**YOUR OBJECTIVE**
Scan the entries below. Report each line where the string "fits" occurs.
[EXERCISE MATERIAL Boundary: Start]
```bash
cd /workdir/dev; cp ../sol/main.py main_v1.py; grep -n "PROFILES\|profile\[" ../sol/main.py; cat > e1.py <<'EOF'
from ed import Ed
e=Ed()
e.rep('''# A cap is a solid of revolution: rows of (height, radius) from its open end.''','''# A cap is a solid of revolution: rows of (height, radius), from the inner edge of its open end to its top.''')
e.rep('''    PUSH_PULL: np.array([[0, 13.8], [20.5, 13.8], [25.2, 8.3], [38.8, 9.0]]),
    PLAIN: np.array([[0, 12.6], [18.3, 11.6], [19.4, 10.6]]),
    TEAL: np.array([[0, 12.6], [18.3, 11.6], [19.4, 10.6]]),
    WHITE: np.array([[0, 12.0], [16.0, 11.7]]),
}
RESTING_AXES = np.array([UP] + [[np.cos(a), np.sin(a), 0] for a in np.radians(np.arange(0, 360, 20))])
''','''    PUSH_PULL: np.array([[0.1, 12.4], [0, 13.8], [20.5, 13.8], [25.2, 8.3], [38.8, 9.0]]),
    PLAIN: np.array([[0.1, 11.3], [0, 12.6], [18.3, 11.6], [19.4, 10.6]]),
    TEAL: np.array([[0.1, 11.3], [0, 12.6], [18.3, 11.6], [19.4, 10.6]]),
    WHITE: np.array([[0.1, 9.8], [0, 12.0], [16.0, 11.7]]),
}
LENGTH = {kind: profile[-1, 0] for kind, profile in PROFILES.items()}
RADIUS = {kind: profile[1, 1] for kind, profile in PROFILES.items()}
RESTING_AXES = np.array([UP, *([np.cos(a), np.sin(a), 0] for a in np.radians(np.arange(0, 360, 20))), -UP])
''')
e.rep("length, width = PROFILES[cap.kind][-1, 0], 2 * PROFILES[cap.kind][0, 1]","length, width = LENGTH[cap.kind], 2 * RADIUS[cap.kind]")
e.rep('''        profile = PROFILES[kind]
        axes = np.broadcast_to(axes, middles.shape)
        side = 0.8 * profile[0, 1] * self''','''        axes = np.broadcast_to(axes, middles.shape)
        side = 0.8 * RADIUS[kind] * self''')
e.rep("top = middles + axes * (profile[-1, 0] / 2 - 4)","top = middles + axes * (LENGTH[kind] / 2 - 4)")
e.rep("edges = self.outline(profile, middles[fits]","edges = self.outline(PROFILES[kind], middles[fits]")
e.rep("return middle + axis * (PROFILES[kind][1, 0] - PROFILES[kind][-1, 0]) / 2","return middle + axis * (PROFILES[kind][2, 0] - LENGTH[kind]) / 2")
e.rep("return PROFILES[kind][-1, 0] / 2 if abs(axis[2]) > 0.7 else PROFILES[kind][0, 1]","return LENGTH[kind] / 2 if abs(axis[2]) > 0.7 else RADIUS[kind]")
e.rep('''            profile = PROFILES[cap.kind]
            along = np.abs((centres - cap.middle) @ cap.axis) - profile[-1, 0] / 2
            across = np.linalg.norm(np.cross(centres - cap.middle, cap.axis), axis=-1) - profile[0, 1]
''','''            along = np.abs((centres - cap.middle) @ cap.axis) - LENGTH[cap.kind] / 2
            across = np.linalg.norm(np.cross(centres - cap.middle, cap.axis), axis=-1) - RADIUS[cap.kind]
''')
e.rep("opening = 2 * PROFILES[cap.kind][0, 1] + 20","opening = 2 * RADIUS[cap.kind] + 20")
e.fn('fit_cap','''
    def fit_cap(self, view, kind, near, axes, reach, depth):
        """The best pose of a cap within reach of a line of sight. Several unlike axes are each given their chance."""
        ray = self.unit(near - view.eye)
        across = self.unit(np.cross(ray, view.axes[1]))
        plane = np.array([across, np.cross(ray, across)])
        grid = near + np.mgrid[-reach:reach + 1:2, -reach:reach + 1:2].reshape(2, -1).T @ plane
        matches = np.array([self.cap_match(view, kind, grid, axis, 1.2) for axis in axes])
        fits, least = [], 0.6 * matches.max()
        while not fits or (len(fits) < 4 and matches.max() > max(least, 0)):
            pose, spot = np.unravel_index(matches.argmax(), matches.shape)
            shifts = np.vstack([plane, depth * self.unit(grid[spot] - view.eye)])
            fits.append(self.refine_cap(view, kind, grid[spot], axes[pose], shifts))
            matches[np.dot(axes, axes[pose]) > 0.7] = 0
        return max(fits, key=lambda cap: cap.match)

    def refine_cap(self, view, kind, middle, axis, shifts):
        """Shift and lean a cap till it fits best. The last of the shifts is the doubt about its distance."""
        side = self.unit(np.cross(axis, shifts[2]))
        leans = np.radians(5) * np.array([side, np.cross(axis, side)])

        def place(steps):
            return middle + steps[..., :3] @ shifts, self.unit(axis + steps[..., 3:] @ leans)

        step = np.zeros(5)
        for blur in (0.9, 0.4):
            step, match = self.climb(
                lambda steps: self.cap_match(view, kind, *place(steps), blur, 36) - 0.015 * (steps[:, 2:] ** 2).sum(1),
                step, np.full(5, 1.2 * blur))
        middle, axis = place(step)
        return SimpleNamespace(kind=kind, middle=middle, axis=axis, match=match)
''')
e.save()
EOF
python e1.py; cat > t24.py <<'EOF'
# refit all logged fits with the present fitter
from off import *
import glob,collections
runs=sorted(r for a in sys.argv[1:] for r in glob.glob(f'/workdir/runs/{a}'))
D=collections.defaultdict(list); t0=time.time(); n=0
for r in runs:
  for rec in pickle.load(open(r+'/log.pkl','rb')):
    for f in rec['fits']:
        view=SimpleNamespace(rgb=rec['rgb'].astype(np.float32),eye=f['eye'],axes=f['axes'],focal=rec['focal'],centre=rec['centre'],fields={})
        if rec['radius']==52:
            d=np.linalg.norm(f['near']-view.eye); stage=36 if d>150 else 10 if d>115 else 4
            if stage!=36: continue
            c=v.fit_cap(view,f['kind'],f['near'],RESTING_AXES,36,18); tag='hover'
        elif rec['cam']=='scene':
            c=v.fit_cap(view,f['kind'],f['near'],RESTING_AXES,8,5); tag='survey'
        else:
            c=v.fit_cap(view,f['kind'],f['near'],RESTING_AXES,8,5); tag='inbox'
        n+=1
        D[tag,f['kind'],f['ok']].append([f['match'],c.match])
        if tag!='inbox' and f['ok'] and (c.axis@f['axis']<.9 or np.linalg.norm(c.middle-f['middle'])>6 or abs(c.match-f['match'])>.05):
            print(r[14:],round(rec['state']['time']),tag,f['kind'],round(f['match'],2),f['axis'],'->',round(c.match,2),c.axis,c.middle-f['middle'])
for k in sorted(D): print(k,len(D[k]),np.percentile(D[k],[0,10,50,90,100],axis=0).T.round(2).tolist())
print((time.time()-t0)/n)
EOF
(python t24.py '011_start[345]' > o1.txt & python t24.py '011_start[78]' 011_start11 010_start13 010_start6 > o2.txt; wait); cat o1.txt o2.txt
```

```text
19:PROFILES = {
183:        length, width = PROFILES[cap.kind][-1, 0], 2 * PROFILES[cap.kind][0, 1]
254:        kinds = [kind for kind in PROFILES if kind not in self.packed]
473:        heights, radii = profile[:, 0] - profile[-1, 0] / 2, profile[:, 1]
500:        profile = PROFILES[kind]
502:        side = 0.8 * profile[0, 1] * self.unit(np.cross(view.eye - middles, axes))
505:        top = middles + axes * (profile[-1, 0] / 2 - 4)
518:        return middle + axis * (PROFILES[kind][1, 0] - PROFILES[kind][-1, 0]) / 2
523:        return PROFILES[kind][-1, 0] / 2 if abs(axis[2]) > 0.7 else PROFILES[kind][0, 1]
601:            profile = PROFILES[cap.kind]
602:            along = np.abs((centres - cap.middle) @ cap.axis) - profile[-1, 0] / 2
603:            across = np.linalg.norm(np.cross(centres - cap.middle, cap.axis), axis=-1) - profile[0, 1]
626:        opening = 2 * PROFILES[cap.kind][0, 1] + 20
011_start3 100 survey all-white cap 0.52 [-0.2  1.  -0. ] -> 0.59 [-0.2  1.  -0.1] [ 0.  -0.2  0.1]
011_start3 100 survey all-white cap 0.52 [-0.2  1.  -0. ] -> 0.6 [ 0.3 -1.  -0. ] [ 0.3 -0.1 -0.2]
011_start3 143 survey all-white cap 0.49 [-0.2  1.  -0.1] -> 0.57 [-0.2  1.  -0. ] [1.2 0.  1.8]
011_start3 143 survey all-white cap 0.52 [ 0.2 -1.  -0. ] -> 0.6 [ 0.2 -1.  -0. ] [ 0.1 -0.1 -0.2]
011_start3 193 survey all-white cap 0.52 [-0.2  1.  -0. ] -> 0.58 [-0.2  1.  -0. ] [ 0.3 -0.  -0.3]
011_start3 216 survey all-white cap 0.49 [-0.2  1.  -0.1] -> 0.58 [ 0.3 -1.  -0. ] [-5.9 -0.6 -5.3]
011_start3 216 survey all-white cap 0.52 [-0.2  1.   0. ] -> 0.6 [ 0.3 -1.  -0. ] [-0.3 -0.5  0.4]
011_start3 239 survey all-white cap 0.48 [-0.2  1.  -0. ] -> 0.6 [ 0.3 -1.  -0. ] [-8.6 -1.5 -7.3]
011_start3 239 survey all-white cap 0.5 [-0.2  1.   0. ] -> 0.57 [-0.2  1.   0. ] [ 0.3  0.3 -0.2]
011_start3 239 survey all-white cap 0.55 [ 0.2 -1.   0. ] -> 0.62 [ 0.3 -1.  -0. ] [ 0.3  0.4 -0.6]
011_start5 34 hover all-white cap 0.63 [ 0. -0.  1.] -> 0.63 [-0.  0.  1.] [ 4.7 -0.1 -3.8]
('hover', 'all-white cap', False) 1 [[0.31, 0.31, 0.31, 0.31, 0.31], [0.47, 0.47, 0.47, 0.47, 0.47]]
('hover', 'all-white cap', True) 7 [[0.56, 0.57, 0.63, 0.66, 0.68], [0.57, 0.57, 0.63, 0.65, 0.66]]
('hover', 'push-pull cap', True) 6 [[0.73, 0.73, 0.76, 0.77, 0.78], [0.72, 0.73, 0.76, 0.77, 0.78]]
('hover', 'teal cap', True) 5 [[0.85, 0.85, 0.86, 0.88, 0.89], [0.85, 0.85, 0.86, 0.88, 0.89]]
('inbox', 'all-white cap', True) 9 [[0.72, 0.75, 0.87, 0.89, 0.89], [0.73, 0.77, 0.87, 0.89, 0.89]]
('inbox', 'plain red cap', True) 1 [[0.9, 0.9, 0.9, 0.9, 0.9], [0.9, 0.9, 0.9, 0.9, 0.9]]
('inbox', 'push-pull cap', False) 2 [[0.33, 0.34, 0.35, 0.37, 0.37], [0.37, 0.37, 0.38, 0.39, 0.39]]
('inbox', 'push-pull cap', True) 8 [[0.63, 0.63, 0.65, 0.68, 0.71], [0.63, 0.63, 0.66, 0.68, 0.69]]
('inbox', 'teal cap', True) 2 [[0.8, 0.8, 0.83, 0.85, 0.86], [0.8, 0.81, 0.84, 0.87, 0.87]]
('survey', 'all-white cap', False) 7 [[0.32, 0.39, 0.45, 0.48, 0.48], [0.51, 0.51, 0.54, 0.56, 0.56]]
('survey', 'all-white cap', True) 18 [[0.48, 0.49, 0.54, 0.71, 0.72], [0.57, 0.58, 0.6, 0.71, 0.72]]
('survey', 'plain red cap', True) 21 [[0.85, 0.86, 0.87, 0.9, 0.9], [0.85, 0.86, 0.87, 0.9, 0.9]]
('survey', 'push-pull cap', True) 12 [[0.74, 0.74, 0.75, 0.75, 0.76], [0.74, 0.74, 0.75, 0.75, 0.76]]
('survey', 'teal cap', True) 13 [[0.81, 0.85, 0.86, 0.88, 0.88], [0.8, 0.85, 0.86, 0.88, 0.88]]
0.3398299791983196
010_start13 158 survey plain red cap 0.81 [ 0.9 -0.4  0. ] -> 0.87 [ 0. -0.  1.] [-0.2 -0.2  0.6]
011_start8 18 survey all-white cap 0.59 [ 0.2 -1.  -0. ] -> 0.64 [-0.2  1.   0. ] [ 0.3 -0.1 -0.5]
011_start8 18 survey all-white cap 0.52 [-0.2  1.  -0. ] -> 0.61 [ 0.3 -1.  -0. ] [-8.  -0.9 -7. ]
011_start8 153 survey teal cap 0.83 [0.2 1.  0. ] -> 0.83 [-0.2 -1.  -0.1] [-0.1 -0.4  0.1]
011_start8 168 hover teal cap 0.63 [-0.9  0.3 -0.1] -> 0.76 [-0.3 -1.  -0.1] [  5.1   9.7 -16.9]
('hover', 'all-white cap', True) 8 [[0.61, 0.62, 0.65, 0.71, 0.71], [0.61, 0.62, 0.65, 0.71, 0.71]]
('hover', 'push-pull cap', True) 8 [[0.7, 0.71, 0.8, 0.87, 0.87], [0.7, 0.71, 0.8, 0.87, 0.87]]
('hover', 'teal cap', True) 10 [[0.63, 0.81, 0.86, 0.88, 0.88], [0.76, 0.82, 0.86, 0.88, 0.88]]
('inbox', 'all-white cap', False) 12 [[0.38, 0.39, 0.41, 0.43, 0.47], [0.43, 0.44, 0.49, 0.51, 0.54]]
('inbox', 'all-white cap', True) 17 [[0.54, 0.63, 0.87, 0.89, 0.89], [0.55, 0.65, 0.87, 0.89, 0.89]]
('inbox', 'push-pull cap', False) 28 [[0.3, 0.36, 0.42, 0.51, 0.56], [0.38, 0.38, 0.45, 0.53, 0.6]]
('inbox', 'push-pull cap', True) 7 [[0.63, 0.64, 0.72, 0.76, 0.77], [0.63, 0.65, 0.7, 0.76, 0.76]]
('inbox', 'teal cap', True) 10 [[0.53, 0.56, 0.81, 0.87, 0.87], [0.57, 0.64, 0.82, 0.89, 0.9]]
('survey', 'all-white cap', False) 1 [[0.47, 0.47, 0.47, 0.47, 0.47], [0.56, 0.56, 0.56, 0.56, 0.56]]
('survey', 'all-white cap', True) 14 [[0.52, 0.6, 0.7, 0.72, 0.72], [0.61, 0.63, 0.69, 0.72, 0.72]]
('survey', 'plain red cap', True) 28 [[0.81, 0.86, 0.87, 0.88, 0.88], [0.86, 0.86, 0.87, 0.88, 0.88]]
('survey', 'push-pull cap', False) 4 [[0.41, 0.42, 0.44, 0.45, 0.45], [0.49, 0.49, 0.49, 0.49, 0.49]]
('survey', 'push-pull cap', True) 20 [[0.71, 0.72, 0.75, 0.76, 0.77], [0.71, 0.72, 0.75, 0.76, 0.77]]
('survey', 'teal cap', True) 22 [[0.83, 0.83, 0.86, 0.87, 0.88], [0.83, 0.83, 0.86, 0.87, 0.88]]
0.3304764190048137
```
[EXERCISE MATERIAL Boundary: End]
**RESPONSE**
e.rep("edges = self.outline(profile, middles[fits]","edges = self.outline(PROFILES[kind], middles[fits]")
        fits, least = [], 0.6 * matches.max()
        while not fits or (len(fits) < 4 and matches.max() > max(least, 0)):
            fits.append(self.refine_cap(view, kind, grid[spot], axes[pose], shifts))
        return max(fits, key=lambda cap: cap.match)
        """Shift and lean a cap till it fits best. The last of the shifts is the doubt about its distance."""
# refit all logged fits with the present fitter
    for f in rec['fits']:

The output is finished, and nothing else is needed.